Now Reading
Mama-Mama Amber (2)
0

Mama-Mama Amber (2)

by adminJuly 27, 2018

Halaman 4, Mini Marwan masih menulis kisahnya waktu sekolah dasar. Kali ini ia angkat kisah temannya Gerson Tipagau dari Uwadio gunung hendak kesekolah dengan guru sejarahnya, Petrus Dumatubun.

Gerson ialah anak kepala batu, tidak mau teman lain maju. Ia egois dan maunya menang sendiri. Sering menghalangi niat baik teman dan merampas sekalipun bukan miliknya. Ia bahkan punya niat jahat untuk memukuli teman sampai babak belur. Sering ia lakukan dan berkali-kali ditegur warga,  namun tara bisa bertobat.

Suatu pagi,  Gerson dan guru Petrus sudah bangun sejak pagi. Bersiap-siap menuju sekolah. Rumah mereka disebelah bukit. Usai siap,  berdua beranjak ke sekolah. Digunung sebelah,  di rumahnya Sopir Maday,  Toa sudah picah. Terdengar kencang lagu Iwan Fals. “Seperti kemarin, kau hanya lemparkan senyum, lewat begitu saja bagai pesawat tempur..  Penguasa-Penguasa,  berilah hambamu…. “, berkali-kali dan berturut-turut.

“Asyik lagunya”, ujar Gerson sambil goyangkan badan. “Asyik musiknya,  tapi artinya memohon”, urai Petrus. “ih pak guru iyo e”, Gerson akui-akui.  Lalu guru Petrus jelaskan:  “Seadainya bila kupunya uang, kubeli guitar Italia, kugantung dan kumain sambil bernyanyi: anakku cepatlah pulang, bapa sendiri, negeri ini akan diambil orang. Bangun berdiri, bikin pagar. Tak muncul,  Italia kubanting, kubuang jauh,  kuganti seruling, kusiul hingga huruf s tak terdengar lagi dari mulut”.

“Lagu sadis juga”, tanya Gerson.

“Hahaha koi ni”, Petrus ketawa sambil pegang Gerson pu kepala.

Susah juga dapat produk sendiri: mahal,  rewel, cerewet, perusak seperti babi,  hume hume dan banyak yang tak berhasil dalam kompetisi apapun. Makanya orang lebih memilih Natalia dari Italia.
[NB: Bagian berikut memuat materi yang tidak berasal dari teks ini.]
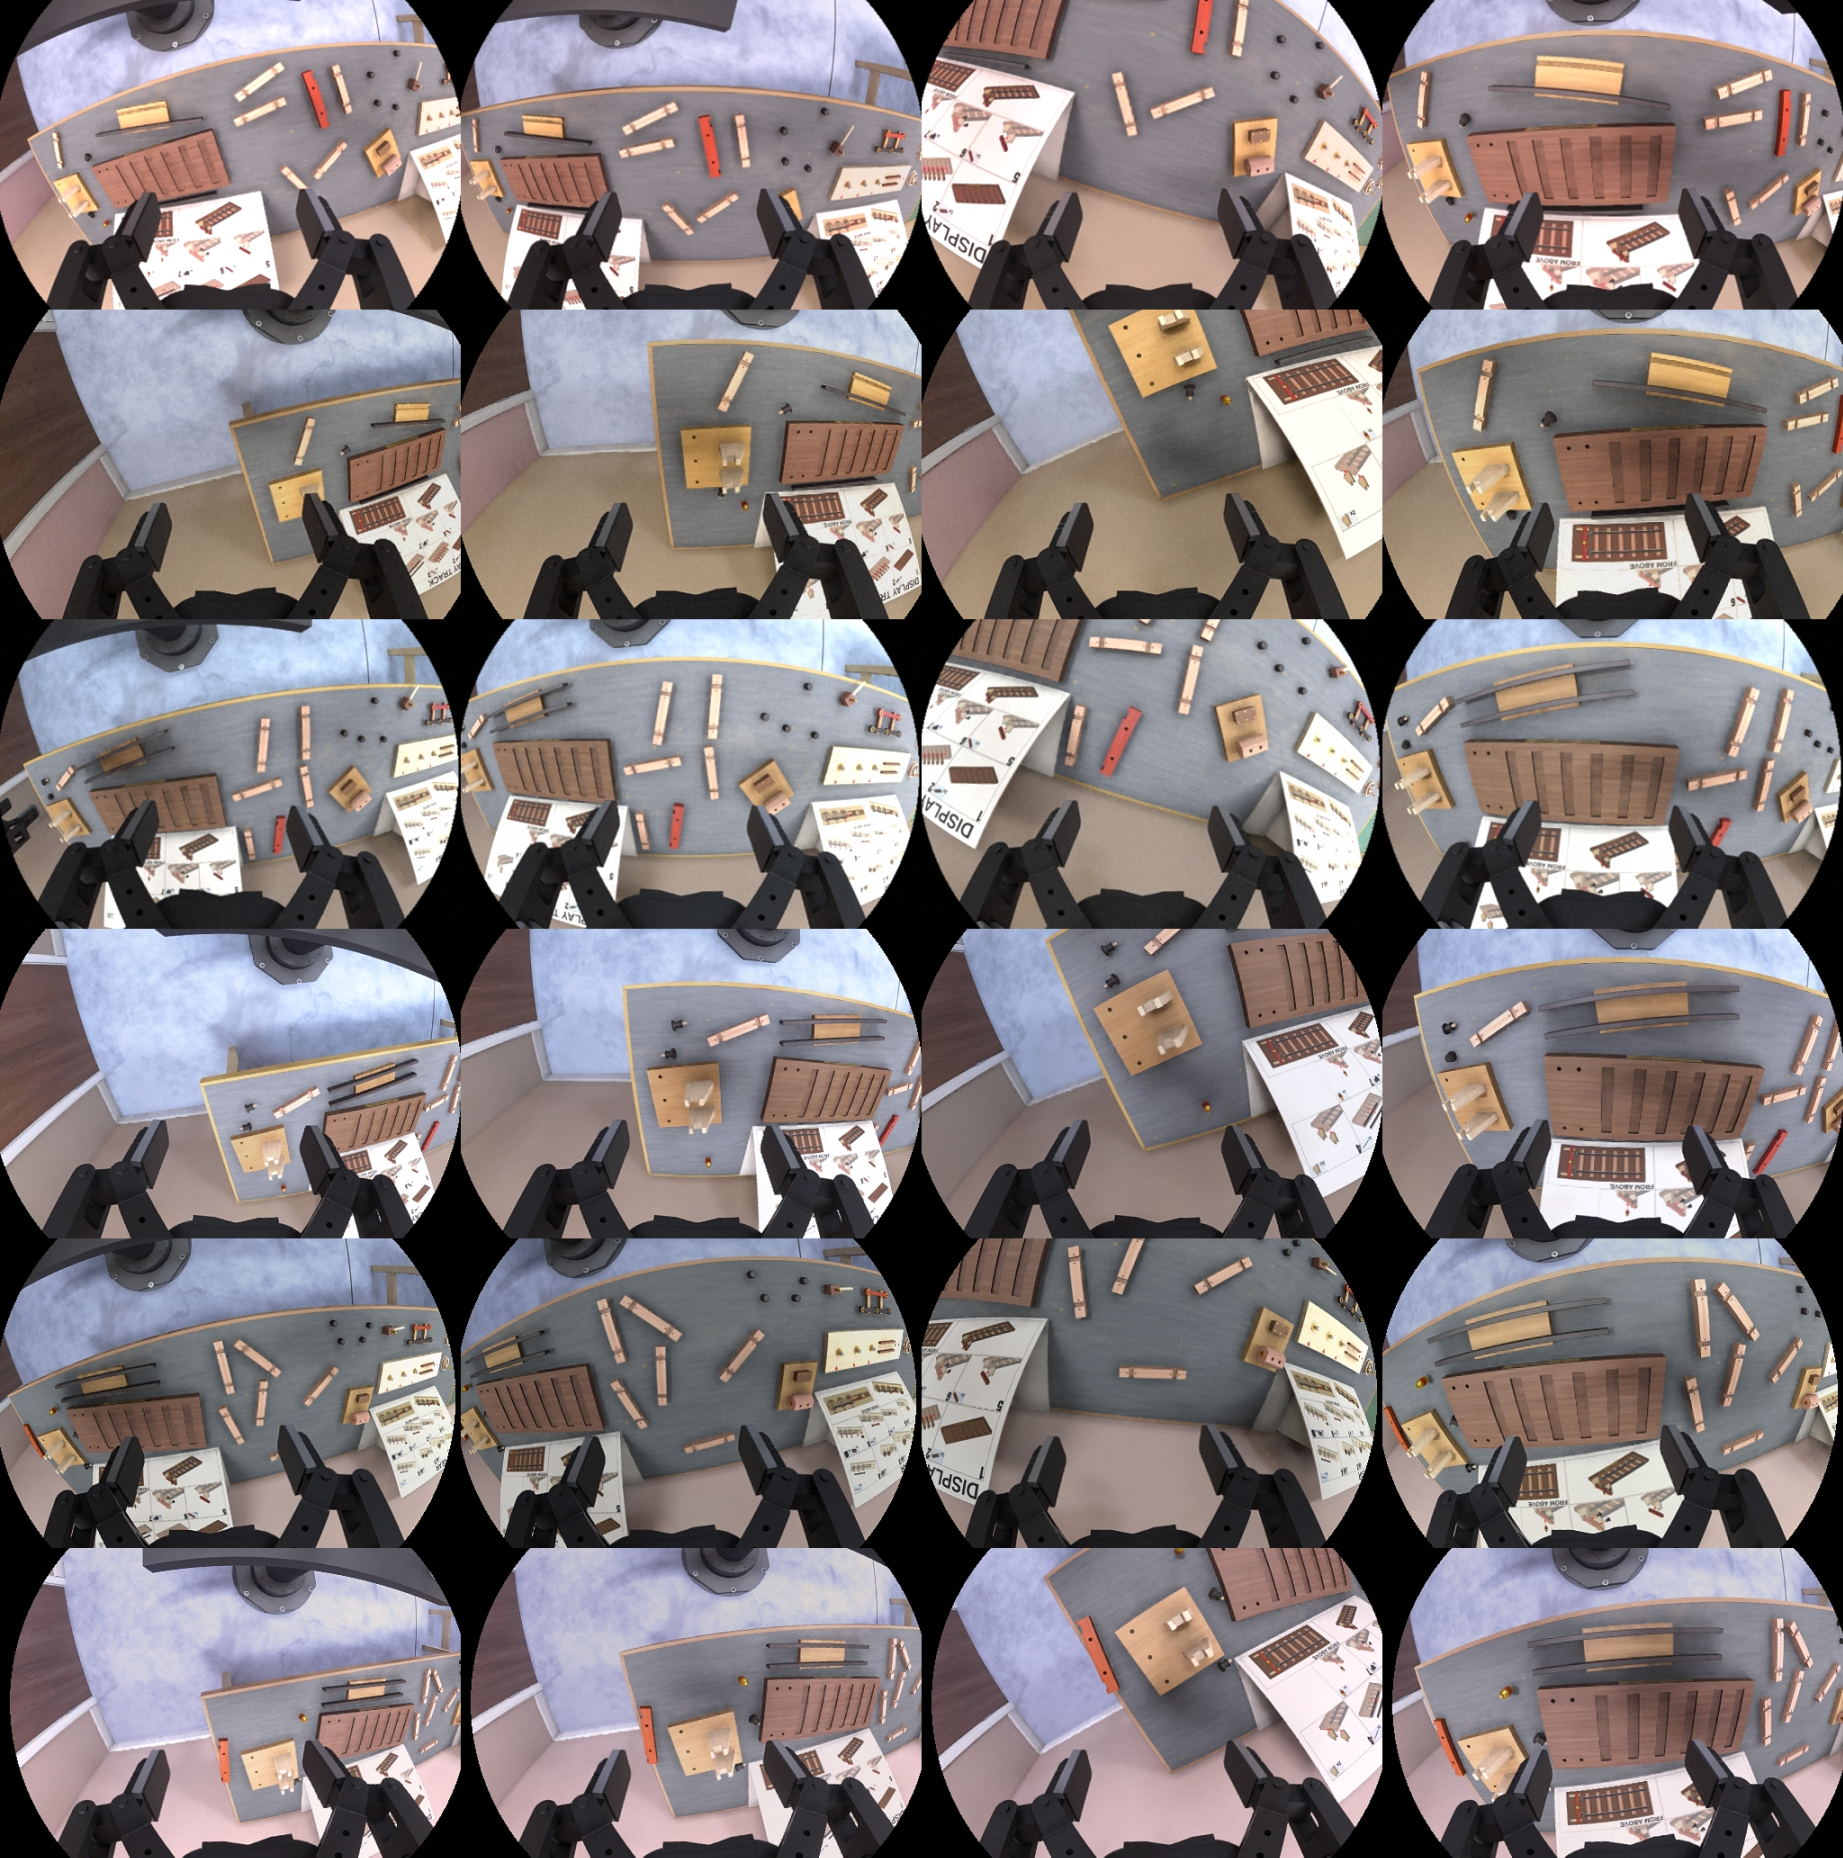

Mereka berpegang teguh pada ajaran.  Terutama syariat-syariatnya. Doa lima waktu dan selalu taro Tuhan di dahi mereka.  Sadar betul bahwa mempertahankan hidup ini sungguh sangat susah. Segala sesuatu harus sudah bersih mulai dari sendal yang dipakai hingga baju. Ia sadar kalau bajunya sudah apik dan cantik,  pasti dan yakin,  baju suami dan anak akan selalu bersih. Lalu,  mereka hidup dimana?  Dalam buku setebal jempol 10cm itu,  mereka hidup didalam rumah 3×4 meter.  Suami beli tanah 5×5, diatas itu dibangun kios, sisah tanah utk taro motor dan drum bensin.

Itu masih. Istri tak pernah mengeluh sekalipun hidup dipinggir sampah,  bau tak sedap, diujung pelataran tokoh. Pusat kota, kumuh. Istri tetap setia membangun keluarga,  asri dan bersahaja. Sering-sering air danau meluap,  tak masalah. Yang penting bantal dan selimut selamat,  bisa numpang di ketua RT.  Mereka hidup tak mengukur gunung ini hingga gunung yang sana. Jaman kepala suku dan tanah adat, sudah berlalu,  bahkan tertinggal di tanah asalnya. Disini, hanya ada dinding ini, dipegang ada atap daun senk, barang kios dan beras.  Cukup. Lama-lama,  kubidik pemilik lokasi, ikuti semua masalah dan keluhan, tanah diselesaikan diatas meterai. Proses tak perlu diketahui saudaranya,  cukup berdua, sekecap dan kilat. Dalam hati,  suatu saat,  engkau akan ngekos disini. Hari ini kubeli tanahmu dengan 30perak, tetapi suatu saat engkau akan bayar aku setelah 30 hari, alias setiap bulan.

Doakan seseorang dengan nasehat dan hikmat. Bukan dengan pujian dan eluhan. Bila perlu, ejek dan cemooh dia agar dia berbuat yang lebih baik lagi. Dengan demikian dia tidak merasa melebihi dan dikurangi,  tetapi ia merasa ada disekitar sesamanya dan selalu ingin mengubah hidupnya dan tetangganya.